Day shift: Four calls; one hoax, one false alarm, one assisted-only and one by car.
Stats: 1 Head injury; 1 Faint.
These hot summer days are biting into the day-job-quota as people pass out all over the place for the want of a drink of water or attention (or both). Then there’s piggie flu which, predictably, is making a mockery of the system by clogging it up with people who should really know better and who think they will die if they sneeze too hard. On top of all this, we still have leftover drunkards from the weekend nights and those who think a minor injury (if it happened at home they wouldn’t dream of dialling 999) in the workplace is somehow elevated to an emergency simply because it is the workplace – I call this backside-covering.
So the first call was a hoax; of course it was – the guy calls us from a phone box to say that he will jump in front of a train in the next 30 minutes. He is warning us of his impending suicide and giving us more than a generous slice of ORCON time to get to him and cuddle him before he settles his score with God. I am sent to ‘investigate’ and sit outside a row of anonymous red phone booths waiting for something to happen but nothing does. He isn’t there and the next report tells me that he is making his way to Piccadilly Circus to end it all, so I am tasked with standing by, along with a couple of PCSOs and the British Transport Police (BTP), at said station for the next hour until it becomes obvious to all, and at great expense to the tax payer, that he isn’t going to show.

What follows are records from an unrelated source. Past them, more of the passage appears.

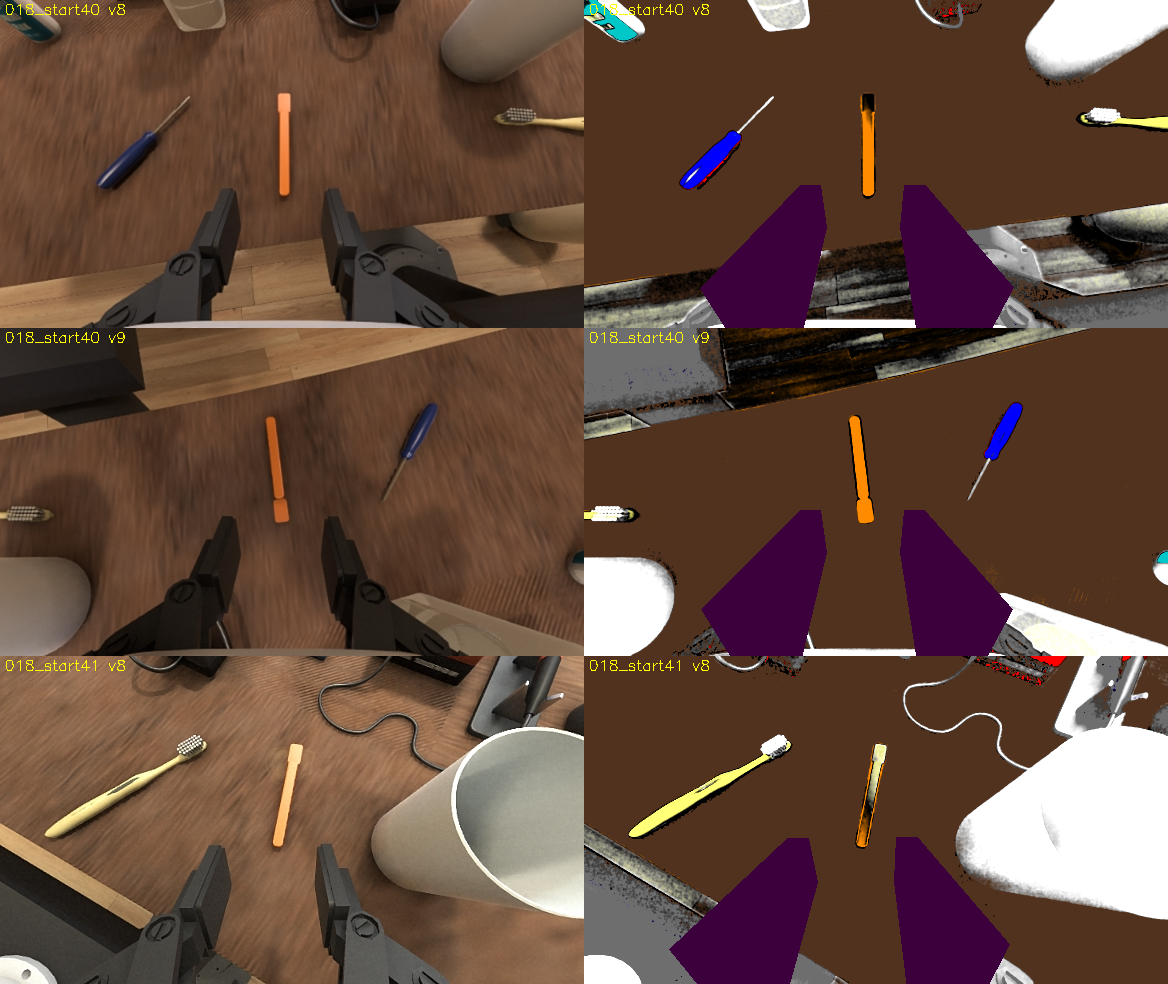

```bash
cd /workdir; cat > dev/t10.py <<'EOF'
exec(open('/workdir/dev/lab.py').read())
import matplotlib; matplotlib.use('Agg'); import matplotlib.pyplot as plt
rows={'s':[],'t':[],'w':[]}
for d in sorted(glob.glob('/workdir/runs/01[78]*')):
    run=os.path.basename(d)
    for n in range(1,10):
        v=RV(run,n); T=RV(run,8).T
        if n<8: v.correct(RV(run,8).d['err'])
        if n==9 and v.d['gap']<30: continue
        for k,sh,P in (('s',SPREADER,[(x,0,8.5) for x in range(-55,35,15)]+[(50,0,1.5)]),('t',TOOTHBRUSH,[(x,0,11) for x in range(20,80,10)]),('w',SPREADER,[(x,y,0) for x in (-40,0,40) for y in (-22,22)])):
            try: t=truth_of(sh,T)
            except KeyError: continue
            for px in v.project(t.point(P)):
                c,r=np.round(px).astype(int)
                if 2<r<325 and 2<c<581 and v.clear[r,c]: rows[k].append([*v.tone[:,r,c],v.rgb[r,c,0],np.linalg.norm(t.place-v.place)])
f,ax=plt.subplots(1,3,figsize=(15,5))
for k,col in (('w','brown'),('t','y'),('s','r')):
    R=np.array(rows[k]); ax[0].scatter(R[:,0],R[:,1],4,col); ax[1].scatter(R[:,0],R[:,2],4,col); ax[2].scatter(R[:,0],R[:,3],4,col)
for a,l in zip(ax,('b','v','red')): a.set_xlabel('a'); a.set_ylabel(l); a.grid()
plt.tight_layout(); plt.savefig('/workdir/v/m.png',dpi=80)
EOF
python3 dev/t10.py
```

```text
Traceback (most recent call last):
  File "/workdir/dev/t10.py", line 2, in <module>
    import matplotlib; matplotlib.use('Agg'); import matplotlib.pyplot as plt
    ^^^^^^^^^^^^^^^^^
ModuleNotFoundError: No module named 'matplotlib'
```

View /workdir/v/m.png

My theory is that he is a forgetful person who left the phone box, with the intention of doing himself harm but was distracted by something along the route – possibly the tourist tat sold in one of the little shops in Piccadilly Circus. He then completely forgot his mission and was probably standing on a corner, eating an ice cream and enjoying the sun – thinking how wonderful life is, as he watched us all converge on the tube station as if some kind of emergency was about to happen. ‘Hmm…I wonder what that fuss is all about?’ he probably thought to himself, as he crunched through the one and only flake that was embedded in his over-priced soft whip ‘99’.
The other side of the spectrum for my next call and I am sitting with an elderly lady who had fallen off a low step and banged her head. The 84 year-old didn’t think it was an emergency and I had to agree. There were two cops with her and they were playing safe, which is fair enough. She had a few members of her family with her too and they were keen to get on with being tourists, so when the ambulance arrived, we checked her out thoroughly (she hadn’t been knocked out and had no serious medical conditions) and she went on her way, family in tow. It’s always refreshing to meet a patient who knows s/he isn’t dying and can recognise a minor injury a mile away. Her age meant that a proper check was useful but her generation is still a bit mystified when we worry about such trifling things.
A ‘collapse in doorway’ turned out to be nothing more than a sleeping vagrant. MOPS had panicked and assumed he was dead (obviously), ignoring the fact that he was wrapped up as if asleep, he was positioned (curled up) as if asleep and he was snoring in a doorway (as if asleep). But hey, don’t let me get all arrogant ‘cos we all know that it takes years and years of medical training to spot the difference between slumber and death.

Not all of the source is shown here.